Blogs: Powerful EMarketing Tools

Blogs have become one of the great innovations of the Internet in the last two years. Its importance as a channel of mass communication was demonstrated during the hours and days that followed the attack occurred in London this month, when thousands of bloggers posted their horror stories with images of living in the English city. But apart from being personal diaries where anyone can publish their views, experiences and knowledge (or ignorance) of a variety of topics, such as blogs can be great tools of eMarketing. The blog as a tool eMarketing Blogs are Web sites where thousands of people can join to read the comments of a person on a certain topic, such as model cars. The owner of the blog published posts discussing their personal experiences with his car at the modifications we made to increase the speed, the results of their tests, new tires you bought, the place where you normally get good prices or track which runs on Sundays. Each of these issues will surely take a list of links to the pages of the shops, tennis, companies or institutions related to model cars, a comment from the author on each site, referrals and recommendations. Ready, enough to consider a blog as non-traditional advertising (PNT) to the Internet means stepping out of the option represented by the banners, as traditional advertising.

One of the great strengths of the NTP is that the credibility of the advertised product significantly increases when a person is recognized that it presents. Translating the example of television, we find that blogs are great spaces where NTP can be developed and exploited. Greater segmentation addition, blogs have the advantage of providing a segmentation of the different types of audiences who surf the Web. Some examples are: Weblogs.com.ar: directory of weblogs in Argentina. Weblogs.com: directory of weblogs in the U.S. (in English). blogd: directory of weblogs from different Hispanic countries. All of these hundreds of weblogs grouped sites in clearly defined categories such as Technology, Football, model cars, Programming in PHP and Tourism in Argentina.

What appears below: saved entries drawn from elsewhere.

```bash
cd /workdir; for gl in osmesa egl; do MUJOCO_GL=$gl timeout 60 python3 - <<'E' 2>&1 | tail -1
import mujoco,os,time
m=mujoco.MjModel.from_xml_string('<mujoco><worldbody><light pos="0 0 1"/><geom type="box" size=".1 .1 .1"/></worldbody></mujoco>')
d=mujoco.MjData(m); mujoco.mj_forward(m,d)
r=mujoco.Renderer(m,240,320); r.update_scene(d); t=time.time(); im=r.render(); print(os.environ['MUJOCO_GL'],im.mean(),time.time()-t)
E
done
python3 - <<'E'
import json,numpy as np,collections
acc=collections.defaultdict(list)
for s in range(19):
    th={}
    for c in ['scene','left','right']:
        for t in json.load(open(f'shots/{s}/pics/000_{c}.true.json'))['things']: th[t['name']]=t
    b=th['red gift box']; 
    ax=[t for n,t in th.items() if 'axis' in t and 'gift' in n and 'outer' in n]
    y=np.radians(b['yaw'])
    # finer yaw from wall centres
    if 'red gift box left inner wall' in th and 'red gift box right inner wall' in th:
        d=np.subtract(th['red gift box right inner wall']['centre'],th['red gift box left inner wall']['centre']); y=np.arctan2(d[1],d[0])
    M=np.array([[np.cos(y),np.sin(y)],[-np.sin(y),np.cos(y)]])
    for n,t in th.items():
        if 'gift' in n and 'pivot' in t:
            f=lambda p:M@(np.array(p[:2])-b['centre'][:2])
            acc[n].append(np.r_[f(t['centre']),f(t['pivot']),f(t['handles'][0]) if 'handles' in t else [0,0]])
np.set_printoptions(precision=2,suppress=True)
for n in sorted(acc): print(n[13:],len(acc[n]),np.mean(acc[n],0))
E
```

This makes it much easier one of the major problems of marketing: market segmentation. That is, users find that socioeconomic profile, educational level, life cycle, or personal interests may be potential customers for particular products or services. Finally, the blogs to be a source of constantly updated content are often spied on by bots, content indexing robots used by search engines. When scanned by the major search engines, the contents of blogs are assured of a good positioning in search results at relatively much lower than traditional advertising options online. In this way represent a real alternative for companies seeking to improve their Web positioning tactics or low-cost alternative. But this will not last forever. The blogs still have a good reputation and have the marketing deal to be the novelty. But hopefully soon lose much of its current prestige due to the existence of content irrelevant, outdated or sloppy in many of them.